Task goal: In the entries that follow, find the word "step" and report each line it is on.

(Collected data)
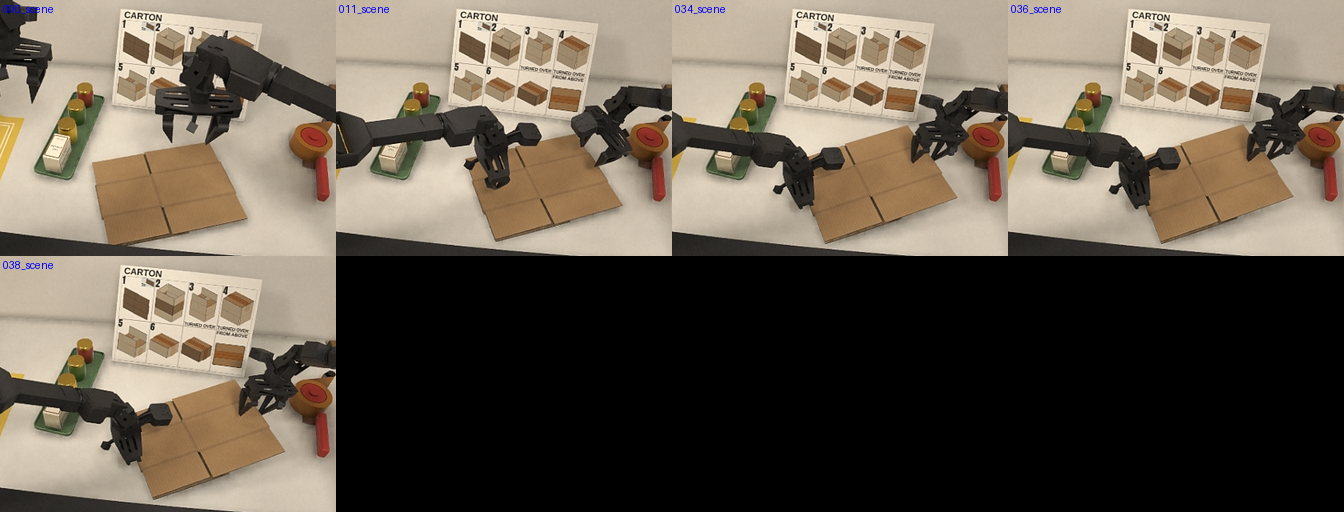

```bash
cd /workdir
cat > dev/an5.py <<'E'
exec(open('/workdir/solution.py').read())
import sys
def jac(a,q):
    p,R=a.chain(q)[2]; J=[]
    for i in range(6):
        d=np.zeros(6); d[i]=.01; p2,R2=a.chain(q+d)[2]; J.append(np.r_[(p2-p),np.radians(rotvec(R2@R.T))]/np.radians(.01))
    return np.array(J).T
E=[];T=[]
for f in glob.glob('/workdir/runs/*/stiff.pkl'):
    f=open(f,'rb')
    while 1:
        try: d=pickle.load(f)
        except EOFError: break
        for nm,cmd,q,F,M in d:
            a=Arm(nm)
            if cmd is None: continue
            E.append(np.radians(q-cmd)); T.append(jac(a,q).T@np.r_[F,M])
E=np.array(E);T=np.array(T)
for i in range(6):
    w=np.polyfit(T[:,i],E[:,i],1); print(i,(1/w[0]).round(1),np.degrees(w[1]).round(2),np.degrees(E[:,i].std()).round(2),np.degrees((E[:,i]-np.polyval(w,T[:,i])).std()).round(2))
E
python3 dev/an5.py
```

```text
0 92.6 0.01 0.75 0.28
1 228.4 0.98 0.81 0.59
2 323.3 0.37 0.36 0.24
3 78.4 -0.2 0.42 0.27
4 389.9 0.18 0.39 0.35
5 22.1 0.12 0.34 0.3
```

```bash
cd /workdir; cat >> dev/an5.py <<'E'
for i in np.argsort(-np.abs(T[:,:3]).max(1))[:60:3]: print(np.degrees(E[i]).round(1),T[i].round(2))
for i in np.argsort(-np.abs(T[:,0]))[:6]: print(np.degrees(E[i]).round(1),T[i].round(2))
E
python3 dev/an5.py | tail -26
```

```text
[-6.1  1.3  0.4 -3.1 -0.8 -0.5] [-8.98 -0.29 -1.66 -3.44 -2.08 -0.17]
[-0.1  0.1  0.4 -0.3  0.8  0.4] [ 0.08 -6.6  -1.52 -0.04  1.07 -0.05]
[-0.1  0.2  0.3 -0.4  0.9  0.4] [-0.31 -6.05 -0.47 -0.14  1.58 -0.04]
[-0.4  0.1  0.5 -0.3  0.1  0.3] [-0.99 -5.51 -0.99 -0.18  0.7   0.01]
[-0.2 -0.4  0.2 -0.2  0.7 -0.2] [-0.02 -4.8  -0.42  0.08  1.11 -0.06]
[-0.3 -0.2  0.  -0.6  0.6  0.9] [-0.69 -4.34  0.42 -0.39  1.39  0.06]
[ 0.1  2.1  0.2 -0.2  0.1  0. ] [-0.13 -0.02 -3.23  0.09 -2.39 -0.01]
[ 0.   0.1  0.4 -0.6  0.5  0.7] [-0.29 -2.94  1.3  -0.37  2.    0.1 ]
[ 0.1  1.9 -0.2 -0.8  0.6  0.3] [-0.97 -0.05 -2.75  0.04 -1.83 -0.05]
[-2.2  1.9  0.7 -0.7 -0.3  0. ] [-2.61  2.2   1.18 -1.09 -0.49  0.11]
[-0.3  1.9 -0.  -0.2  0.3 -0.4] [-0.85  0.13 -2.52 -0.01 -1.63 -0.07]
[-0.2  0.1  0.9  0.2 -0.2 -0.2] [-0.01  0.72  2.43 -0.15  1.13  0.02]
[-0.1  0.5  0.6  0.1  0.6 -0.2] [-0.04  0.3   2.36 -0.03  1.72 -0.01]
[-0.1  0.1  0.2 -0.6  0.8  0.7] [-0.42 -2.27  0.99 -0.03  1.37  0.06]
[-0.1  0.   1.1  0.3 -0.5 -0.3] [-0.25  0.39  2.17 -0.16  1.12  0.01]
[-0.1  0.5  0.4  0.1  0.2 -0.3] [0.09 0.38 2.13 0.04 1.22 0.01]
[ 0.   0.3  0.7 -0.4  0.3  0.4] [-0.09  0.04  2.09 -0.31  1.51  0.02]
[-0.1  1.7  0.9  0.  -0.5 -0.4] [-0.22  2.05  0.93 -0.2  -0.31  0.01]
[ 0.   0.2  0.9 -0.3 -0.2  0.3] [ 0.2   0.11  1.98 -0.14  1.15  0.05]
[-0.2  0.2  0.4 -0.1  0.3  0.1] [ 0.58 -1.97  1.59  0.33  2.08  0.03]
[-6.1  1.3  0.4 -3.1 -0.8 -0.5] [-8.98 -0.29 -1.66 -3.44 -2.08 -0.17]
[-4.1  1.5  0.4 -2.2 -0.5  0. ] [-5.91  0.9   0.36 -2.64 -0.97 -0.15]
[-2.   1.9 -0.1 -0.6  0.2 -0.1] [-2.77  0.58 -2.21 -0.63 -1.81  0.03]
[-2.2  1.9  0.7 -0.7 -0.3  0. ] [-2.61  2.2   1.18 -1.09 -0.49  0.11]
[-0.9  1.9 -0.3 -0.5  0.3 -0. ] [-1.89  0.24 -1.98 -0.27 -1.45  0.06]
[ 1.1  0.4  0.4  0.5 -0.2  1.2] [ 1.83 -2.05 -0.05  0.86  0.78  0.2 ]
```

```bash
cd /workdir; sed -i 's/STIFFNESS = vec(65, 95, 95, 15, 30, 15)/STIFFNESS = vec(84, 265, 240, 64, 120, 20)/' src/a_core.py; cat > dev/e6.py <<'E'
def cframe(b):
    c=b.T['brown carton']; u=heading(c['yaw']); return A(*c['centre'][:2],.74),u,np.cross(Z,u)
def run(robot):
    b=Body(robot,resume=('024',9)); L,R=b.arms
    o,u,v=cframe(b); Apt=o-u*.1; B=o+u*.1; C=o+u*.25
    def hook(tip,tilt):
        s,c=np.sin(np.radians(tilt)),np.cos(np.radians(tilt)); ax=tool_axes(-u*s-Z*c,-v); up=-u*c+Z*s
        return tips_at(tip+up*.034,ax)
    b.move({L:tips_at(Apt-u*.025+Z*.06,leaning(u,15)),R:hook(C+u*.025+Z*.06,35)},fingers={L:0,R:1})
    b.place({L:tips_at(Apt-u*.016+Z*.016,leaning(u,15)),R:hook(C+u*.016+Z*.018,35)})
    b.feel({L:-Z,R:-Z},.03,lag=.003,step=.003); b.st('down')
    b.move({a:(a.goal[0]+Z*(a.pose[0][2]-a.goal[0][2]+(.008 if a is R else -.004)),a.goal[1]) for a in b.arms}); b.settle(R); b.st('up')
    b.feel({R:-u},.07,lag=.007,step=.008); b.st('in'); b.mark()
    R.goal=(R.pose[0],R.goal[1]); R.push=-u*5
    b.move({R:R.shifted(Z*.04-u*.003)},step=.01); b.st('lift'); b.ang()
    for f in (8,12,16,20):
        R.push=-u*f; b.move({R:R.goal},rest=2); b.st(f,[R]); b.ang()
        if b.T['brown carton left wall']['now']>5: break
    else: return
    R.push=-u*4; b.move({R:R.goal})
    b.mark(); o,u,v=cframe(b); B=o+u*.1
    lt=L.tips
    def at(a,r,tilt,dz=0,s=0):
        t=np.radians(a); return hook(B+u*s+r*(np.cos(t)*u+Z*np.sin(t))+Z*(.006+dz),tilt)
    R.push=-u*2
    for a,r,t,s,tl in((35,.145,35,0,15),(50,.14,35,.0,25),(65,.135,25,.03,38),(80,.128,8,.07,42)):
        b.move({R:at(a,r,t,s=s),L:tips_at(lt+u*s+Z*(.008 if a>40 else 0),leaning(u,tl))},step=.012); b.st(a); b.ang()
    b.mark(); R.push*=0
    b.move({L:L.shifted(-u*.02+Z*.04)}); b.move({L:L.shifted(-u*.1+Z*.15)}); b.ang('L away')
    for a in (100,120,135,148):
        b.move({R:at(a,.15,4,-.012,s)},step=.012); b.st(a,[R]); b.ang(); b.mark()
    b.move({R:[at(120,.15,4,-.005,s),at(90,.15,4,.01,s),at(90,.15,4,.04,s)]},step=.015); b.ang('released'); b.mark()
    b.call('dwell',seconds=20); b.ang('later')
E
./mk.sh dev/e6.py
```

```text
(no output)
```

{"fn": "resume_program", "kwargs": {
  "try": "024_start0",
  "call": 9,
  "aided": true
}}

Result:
    b.feel({L:-Z,R:-Z},.03,lag=.003,step=.003); b.st('down')
    b.feel({R:-u},.07,lag=.007,step=.008); b.st('in'); b.mark()
    b.move({R:R.shifted(Z*.04-u*.003)},step=.01); b.st('lift'); b.ang()
        b.move({R:at(a,r,t,s=s),L:tips_at(lt+u*s+Z*(.008 if a>40 else 0),leaning(u,tl))},step=.012); b.st(a); b.ang()
        b.move({R:at(a,.15,4,-.012,s)},step=.012); b.st(a,[R]); b.ang(); b.mark()
    b.move({R:[at(120,.15,4,-.005,s),at(90,.15,4,.01,s),at(90,.15,4,.04,s)]},step=.015); b.ang('released'); b.mark()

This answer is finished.